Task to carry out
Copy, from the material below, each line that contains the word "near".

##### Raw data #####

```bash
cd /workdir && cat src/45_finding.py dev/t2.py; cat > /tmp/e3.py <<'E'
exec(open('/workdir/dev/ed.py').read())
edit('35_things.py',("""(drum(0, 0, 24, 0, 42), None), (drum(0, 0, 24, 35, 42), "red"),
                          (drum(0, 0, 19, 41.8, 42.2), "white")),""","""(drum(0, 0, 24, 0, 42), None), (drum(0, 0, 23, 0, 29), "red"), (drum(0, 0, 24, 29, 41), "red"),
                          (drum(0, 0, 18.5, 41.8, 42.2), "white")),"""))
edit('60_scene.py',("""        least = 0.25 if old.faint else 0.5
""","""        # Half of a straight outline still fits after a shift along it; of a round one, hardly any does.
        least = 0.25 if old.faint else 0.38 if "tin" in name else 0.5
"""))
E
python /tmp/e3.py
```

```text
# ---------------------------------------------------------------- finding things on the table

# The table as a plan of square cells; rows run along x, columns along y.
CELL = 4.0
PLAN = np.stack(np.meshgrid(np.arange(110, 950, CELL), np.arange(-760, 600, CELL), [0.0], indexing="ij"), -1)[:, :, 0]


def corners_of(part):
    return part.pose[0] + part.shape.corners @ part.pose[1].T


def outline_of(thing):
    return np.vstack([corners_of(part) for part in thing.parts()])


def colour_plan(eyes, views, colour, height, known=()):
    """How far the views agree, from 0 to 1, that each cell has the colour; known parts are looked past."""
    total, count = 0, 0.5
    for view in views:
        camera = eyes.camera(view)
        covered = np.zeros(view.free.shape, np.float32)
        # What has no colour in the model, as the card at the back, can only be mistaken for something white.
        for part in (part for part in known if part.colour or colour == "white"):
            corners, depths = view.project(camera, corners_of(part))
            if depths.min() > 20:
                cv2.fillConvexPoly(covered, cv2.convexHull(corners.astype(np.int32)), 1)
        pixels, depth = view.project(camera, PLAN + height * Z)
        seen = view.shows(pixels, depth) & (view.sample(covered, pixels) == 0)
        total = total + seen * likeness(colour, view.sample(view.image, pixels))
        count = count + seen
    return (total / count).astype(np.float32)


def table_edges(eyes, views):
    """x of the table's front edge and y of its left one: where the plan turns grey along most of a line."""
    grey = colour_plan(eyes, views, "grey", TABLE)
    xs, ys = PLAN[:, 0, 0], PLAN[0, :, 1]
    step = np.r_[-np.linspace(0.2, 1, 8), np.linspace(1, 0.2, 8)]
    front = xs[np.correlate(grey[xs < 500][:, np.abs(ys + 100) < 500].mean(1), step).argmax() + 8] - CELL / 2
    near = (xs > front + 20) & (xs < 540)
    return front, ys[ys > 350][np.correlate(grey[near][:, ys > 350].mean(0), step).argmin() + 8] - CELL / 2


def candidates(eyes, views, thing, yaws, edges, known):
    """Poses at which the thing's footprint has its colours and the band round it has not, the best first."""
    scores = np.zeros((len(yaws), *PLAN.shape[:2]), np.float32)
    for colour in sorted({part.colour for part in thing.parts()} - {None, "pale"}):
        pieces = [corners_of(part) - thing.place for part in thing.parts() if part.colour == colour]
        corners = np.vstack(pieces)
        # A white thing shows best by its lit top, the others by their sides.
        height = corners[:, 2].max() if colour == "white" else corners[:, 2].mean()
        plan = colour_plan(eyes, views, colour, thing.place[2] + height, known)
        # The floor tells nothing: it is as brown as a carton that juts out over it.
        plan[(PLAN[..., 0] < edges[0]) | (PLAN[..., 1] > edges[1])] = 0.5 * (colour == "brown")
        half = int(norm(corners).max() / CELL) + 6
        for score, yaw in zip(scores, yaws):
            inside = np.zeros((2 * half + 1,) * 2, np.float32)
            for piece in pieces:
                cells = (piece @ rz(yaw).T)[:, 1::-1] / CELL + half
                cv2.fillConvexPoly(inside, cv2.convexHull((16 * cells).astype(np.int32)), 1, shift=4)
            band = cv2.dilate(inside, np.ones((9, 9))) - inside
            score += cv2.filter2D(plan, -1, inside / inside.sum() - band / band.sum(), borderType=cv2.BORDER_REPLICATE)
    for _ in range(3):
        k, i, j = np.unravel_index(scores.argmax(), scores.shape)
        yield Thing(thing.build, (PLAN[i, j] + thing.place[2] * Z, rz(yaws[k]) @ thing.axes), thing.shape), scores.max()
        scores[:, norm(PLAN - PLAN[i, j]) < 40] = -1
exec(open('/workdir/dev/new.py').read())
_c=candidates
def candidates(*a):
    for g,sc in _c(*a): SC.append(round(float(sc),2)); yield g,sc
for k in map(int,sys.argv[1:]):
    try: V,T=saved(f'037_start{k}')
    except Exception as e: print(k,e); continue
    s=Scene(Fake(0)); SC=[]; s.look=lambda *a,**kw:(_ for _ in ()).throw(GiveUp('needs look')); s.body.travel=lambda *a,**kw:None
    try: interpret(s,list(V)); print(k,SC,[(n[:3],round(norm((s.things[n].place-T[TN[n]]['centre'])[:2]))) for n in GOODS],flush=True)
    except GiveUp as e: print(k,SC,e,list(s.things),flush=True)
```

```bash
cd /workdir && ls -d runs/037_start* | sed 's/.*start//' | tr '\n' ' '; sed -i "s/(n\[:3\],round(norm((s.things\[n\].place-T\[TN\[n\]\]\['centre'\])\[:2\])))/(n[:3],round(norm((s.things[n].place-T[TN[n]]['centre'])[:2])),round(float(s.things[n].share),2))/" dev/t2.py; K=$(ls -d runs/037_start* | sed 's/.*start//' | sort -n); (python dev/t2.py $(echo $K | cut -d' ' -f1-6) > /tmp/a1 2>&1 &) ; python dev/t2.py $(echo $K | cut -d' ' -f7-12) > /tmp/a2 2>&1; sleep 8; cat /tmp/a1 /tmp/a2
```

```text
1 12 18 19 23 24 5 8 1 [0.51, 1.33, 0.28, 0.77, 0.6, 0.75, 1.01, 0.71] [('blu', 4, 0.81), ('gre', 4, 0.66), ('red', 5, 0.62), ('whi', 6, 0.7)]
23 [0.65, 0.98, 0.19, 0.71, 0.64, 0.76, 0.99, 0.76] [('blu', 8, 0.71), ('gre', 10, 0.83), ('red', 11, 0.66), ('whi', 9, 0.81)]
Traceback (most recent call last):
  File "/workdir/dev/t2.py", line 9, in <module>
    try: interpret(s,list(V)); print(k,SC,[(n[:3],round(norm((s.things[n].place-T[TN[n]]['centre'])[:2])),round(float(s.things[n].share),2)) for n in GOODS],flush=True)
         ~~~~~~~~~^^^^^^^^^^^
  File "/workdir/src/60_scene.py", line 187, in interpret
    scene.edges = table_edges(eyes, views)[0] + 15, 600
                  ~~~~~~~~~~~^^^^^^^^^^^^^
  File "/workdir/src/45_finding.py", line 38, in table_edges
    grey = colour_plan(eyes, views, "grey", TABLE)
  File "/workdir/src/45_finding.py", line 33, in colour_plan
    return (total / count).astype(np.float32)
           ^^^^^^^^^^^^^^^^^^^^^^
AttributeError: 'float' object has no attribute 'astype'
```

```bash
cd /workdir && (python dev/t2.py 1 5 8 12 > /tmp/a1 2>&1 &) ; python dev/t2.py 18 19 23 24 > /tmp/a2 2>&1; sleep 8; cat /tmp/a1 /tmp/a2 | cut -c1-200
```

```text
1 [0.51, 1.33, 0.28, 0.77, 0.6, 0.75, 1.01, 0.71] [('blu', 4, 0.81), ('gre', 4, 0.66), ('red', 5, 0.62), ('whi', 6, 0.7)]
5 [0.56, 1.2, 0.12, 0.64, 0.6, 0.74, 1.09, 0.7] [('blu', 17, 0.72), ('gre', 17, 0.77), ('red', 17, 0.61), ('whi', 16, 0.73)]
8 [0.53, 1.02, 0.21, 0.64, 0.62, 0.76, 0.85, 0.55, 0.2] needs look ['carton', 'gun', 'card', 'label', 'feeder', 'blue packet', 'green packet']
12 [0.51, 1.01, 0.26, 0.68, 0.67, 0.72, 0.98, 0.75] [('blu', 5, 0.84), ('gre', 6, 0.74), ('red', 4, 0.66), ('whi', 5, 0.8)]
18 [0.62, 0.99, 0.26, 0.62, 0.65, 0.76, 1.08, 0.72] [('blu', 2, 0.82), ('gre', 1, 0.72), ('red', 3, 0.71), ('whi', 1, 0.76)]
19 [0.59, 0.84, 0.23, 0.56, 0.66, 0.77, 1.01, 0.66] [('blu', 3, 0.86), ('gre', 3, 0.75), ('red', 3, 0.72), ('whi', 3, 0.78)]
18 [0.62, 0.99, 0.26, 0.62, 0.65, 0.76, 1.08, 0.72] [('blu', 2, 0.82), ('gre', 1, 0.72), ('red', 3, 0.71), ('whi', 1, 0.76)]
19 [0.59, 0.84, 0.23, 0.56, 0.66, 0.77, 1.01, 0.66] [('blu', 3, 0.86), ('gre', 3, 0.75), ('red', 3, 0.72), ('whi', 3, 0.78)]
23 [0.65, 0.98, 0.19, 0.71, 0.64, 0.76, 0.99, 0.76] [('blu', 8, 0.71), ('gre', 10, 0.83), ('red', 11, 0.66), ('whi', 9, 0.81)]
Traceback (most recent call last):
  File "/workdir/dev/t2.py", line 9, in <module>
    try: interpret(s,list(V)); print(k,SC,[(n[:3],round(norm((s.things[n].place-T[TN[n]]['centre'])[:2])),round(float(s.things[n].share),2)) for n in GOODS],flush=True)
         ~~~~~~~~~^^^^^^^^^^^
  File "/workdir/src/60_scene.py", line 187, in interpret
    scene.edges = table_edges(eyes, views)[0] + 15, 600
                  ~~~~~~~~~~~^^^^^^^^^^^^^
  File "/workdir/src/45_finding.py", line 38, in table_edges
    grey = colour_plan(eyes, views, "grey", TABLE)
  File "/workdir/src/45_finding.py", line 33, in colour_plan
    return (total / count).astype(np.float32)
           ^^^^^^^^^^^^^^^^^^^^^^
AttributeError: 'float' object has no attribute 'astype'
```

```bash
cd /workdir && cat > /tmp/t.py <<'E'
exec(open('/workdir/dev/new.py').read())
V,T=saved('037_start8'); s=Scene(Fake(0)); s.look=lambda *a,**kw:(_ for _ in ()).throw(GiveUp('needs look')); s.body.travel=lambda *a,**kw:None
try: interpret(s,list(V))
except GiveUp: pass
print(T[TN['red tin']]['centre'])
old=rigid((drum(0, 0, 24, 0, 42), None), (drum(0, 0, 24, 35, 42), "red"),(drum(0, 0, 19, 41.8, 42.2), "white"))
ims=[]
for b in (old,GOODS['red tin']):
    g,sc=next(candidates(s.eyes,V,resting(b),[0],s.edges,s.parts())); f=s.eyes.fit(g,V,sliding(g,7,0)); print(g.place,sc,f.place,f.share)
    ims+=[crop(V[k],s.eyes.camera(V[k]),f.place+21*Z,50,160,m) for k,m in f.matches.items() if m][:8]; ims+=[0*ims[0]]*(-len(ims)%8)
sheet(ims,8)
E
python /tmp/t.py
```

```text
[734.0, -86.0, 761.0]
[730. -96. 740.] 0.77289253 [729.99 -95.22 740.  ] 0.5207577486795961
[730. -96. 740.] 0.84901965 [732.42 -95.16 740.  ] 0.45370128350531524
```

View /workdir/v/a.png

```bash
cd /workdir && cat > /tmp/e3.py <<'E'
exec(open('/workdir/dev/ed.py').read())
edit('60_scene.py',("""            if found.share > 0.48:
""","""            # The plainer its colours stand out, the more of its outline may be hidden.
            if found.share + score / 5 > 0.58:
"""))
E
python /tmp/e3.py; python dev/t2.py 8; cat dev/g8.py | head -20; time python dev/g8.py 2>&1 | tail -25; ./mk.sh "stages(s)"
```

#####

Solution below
    near = (xs > front + 20) & (xs < 540)
    return front, ys[ys > 350][np.correlate(grey[near][:, ys > 350].mean(0), step).argmin() + 8] - CELL / 2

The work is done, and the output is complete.